Let’s think about how Job handled what must have seemed to him like God’s abandoning of him.

Job. 1.1ff-

v.20,21! What an attitude and a reality. Yet this is where we, as mature Christians, need to be. God’s business is NOT making us ‘happy’ and having everything going in a particular way in our lives. He’s concerned with eternity, not the present. He does not promise to heal us and give us health into the kingdom of God. He does not promise to fill our bank accounts now. He does not promise to keep us employed now. He promises to provide food, clothing and shelter. We have to be careful to be clear on what he does promise and not to extrapolate and to infer beyond what he says.

When you’re feeling isolated from God, what do you need to do? Be honest with God. We talked about honesty in our worship a few weeks back. Be honest. Tell him how you are and how you feel.

Then, focus on his unchanging nature. He tells you, in so many ways, that he won’t leave you. We saw one passage earlier. Here’s another- Phil.1.6. This one is very absolute! This is a promise you can ‘take to the bank’, as we say.
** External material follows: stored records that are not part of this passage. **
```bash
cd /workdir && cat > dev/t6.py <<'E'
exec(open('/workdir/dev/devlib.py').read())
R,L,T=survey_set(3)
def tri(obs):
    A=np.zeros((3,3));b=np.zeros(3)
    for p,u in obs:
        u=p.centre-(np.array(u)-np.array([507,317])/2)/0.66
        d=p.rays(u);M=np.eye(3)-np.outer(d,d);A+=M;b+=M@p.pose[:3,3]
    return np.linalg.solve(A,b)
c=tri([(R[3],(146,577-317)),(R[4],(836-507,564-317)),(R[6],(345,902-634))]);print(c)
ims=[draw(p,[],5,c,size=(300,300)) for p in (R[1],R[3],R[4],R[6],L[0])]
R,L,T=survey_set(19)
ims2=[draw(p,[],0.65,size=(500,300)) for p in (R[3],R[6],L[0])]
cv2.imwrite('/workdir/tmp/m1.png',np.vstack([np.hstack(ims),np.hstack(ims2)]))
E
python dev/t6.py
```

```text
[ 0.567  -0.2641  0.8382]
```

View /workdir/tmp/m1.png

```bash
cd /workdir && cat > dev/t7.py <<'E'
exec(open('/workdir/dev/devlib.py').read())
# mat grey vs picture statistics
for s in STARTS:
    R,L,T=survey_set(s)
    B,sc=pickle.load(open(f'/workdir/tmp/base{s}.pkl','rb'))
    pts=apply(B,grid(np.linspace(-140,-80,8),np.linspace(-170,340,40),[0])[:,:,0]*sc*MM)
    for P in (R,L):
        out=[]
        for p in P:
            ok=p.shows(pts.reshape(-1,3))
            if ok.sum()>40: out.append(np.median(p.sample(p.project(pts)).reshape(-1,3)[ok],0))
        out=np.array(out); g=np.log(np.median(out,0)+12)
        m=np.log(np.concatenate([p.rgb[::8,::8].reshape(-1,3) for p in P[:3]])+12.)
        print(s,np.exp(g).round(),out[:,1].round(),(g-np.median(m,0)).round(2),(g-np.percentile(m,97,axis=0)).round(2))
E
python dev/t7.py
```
Then, rely on God’s promises, not your feelings. I remember one family back in the days we had in Evansburg- a couple I’ll call Jack and Wilma. They had adopted twin boys. They were up and down emotionally in their relationship with God depending on whatever was happening at the time. When things went well, as they defined it, they were on top of the world, generous, happy, and fun to be with. But they got into a huge debt situation and they were in the pits, selfish, surly, and not a lot of fun to be with. It was funny, in a way, because we left them in Evansburg and then, when we were in Yorkton, one day we got a call from them and they were not living in that area and we went through a bit more of the same things with them there, but they wandered off, much disappointed in God, as I remember.

Allow yourself to be driven to God’s Word and to what you know about Him. Imagine what that does in your relationship with God. “I don’t understand, but I know you are there.” What a statement of faith.

When you get down to it all, God need never do anything more for you or for us than He already has. He’s done more than enough already! Jesus Christ died for me- for you- for us. This is the absolutely greatest reason for worship. And HE knows what it’s like to be away from God- remember!

Matt.27.46- did He give up? Did he throw in the towel? No! He understood that there was some eternal purpose in what God was doing. So is the case with you and in your life. Jesus felt a weight of separation from God that you and I never approach. He kept going because he saw something greater for his relationship with God. So do you and I need to do in those times when God seems far away from us. He is real no matter what you feel!